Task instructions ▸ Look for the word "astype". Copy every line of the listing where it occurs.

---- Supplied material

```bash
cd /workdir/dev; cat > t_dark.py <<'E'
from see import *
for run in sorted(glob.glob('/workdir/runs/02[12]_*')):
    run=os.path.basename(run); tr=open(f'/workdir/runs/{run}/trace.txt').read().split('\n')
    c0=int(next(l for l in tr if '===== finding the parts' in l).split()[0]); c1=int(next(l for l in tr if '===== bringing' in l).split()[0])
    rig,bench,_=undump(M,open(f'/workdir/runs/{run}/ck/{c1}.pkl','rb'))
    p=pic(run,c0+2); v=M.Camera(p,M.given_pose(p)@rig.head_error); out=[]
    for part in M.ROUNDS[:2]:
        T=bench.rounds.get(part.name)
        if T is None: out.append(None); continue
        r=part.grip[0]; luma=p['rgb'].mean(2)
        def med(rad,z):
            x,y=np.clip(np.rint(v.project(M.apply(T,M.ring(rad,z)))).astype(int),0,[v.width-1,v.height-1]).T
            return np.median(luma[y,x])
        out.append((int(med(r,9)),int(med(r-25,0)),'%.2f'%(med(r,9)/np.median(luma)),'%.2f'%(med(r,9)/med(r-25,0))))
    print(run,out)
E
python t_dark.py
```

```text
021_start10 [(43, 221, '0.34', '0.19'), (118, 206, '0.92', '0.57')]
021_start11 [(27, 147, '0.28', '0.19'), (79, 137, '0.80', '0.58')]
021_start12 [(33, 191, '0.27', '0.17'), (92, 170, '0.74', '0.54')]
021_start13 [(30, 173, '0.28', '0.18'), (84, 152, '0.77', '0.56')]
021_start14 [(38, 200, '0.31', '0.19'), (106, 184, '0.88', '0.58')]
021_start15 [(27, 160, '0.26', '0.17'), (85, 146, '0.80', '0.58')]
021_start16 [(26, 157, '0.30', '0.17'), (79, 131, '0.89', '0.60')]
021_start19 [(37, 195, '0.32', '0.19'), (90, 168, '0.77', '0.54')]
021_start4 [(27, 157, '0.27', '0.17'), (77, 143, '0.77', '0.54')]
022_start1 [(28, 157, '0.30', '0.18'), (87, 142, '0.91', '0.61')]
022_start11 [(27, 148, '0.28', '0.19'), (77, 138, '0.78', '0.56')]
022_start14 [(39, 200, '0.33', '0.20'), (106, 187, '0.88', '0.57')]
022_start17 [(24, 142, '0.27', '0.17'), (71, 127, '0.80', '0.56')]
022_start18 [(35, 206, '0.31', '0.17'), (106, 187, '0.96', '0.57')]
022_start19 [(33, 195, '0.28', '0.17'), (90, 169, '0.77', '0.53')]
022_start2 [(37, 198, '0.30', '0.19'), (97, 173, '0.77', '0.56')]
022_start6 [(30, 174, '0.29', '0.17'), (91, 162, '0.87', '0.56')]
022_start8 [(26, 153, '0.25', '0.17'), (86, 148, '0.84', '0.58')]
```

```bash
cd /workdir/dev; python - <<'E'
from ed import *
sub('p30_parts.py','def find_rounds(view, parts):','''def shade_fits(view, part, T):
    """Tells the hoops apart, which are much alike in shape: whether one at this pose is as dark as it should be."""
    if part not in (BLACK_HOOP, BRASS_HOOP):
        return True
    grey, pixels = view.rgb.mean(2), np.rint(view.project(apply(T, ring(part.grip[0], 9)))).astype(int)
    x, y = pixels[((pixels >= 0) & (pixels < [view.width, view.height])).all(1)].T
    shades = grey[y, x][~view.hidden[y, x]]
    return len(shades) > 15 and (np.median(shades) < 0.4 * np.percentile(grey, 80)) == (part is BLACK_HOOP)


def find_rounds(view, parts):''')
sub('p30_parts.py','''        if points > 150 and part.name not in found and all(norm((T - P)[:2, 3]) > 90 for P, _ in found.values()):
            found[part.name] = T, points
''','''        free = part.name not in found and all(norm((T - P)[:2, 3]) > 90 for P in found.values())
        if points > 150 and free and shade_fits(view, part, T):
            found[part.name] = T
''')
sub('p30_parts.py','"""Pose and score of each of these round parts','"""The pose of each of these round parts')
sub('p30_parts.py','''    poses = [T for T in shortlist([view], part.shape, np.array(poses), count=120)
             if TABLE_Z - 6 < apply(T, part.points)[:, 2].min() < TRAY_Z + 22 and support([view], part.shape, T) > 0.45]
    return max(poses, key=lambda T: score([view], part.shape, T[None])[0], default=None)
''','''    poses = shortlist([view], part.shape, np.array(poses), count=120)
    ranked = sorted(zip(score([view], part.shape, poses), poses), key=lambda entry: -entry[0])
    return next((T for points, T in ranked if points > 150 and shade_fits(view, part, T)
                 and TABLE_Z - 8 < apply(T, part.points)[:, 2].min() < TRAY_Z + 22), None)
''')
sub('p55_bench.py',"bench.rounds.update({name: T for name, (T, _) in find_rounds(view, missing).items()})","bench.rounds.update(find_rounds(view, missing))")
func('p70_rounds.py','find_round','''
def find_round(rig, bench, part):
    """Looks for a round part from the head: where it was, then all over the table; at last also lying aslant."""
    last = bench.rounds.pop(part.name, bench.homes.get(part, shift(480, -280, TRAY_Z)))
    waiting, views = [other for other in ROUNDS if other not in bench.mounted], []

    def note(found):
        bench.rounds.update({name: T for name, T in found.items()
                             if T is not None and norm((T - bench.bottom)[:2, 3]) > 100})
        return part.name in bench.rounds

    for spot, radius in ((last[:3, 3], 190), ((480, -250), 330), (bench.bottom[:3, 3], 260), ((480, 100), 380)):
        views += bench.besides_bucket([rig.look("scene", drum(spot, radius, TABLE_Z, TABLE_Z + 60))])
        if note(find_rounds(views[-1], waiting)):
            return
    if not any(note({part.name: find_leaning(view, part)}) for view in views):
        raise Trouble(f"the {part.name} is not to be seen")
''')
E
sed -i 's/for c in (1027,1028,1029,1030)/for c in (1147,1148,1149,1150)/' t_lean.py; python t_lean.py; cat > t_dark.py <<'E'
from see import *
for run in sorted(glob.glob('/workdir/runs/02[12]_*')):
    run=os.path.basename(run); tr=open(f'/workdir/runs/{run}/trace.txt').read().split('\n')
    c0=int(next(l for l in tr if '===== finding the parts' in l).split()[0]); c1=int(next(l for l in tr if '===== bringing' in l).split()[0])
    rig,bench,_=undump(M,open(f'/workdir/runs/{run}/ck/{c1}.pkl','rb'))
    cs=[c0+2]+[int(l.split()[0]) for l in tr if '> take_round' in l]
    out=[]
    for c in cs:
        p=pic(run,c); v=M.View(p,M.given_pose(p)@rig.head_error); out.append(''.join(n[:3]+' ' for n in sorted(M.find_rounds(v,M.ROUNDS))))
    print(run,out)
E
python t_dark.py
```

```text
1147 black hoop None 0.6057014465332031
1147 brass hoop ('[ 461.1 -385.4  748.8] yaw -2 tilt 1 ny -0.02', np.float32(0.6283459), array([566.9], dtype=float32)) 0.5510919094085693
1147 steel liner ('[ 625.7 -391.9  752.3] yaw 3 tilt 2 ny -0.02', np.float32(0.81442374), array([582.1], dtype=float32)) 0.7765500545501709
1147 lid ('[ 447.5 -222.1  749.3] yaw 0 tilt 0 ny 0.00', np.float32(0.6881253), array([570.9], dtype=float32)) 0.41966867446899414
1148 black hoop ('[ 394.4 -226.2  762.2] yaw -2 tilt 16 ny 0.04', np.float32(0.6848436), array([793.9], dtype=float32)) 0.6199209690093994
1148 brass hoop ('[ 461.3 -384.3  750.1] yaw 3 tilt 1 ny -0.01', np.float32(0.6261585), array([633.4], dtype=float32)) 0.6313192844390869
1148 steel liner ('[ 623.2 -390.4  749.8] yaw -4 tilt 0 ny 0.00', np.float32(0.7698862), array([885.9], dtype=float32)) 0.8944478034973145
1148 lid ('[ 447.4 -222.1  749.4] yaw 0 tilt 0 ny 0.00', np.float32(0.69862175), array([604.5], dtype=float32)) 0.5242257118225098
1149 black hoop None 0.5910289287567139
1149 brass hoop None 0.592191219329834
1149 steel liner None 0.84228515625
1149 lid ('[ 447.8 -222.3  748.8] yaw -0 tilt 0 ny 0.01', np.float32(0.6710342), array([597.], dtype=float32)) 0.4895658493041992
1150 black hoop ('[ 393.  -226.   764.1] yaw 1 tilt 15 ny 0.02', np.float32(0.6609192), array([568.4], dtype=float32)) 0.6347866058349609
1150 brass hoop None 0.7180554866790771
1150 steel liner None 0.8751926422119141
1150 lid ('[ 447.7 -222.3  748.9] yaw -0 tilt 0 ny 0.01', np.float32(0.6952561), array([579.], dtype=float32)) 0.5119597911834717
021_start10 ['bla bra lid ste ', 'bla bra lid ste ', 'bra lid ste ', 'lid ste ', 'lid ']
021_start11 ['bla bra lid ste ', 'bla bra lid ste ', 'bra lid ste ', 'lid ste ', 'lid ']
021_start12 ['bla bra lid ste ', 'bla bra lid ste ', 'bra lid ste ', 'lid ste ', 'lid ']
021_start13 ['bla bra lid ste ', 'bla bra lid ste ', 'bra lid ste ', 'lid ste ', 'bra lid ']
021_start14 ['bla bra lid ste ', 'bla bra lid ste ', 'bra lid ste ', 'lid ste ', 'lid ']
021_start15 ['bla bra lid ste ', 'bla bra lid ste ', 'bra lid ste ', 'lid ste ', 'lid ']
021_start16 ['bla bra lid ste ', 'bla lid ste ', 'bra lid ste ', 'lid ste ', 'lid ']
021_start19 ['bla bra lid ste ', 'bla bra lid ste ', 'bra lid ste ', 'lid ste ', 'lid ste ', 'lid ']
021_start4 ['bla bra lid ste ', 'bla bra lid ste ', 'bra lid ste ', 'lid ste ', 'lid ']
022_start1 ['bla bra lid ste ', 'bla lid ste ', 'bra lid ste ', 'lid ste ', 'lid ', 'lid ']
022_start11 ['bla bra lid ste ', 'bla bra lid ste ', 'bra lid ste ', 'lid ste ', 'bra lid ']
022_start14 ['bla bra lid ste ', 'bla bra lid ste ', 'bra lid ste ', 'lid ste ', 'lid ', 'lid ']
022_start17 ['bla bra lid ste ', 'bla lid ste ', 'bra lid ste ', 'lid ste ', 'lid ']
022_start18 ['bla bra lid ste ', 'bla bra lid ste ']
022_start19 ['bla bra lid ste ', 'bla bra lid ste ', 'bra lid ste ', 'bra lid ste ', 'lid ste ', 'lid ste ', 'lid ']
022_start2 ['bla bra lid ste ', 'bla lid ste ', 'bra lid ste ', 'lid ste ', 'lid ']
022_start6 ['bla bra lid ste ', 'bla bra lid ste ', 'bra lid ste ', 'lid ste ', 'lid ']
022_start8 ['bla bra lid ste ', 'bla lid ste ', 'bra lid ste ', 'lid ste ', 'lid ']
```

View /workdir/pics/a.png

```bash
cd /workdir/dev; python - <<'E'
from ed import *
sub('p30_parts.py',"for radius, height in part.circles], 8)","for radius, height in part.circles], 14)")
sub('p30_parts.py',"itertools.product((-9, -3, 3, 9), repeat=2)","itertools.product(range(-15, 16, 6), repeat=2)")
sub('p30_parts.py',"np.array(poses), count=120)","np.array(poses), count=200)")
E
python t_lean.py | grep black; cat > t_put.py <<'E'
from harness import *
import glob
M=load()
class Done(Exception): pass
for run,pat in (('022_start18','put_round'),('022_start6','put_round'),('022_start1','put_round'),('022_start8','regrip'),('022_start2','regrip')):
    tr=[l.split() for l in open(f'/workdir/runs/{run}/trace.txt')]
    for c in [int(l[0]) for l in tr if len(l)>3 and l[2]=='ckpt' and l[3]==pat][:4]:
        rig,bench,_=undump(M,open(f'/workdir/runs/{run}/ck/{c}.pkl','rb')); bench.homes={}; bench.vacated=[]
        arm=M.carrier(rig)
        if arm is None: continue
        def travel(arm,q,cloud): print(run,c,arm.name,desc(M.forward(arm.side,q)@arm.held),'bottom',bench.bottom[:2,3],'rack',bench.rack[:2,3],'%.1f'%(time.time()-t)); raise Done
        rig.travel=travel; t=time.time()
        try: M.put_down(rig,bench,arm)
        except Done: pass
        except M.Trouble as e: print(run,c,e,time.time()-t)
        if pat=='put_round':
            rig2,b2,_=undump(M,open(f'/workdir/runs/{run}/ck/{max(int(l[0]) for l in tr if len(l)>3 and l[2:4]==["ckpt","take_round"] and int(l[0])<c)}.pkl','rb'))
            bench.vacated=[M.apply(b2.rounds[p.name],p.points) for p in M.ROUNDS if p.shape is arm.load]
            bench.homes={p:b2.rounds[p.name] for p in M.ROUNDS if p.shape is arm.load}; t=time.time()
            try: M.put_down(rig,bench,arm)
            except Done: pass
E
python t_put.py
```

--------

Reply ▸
            x,y=np.clip(np.rint(v.project(M.apply(T,M.ring(rad,z)))).astype(int),0,[v.width-1,v.height-1]).T
    grey, pixels = view.rgb.mean(2), np.rint(view.project(apply(T, ring(part.grip[0], 9)))).astype(int)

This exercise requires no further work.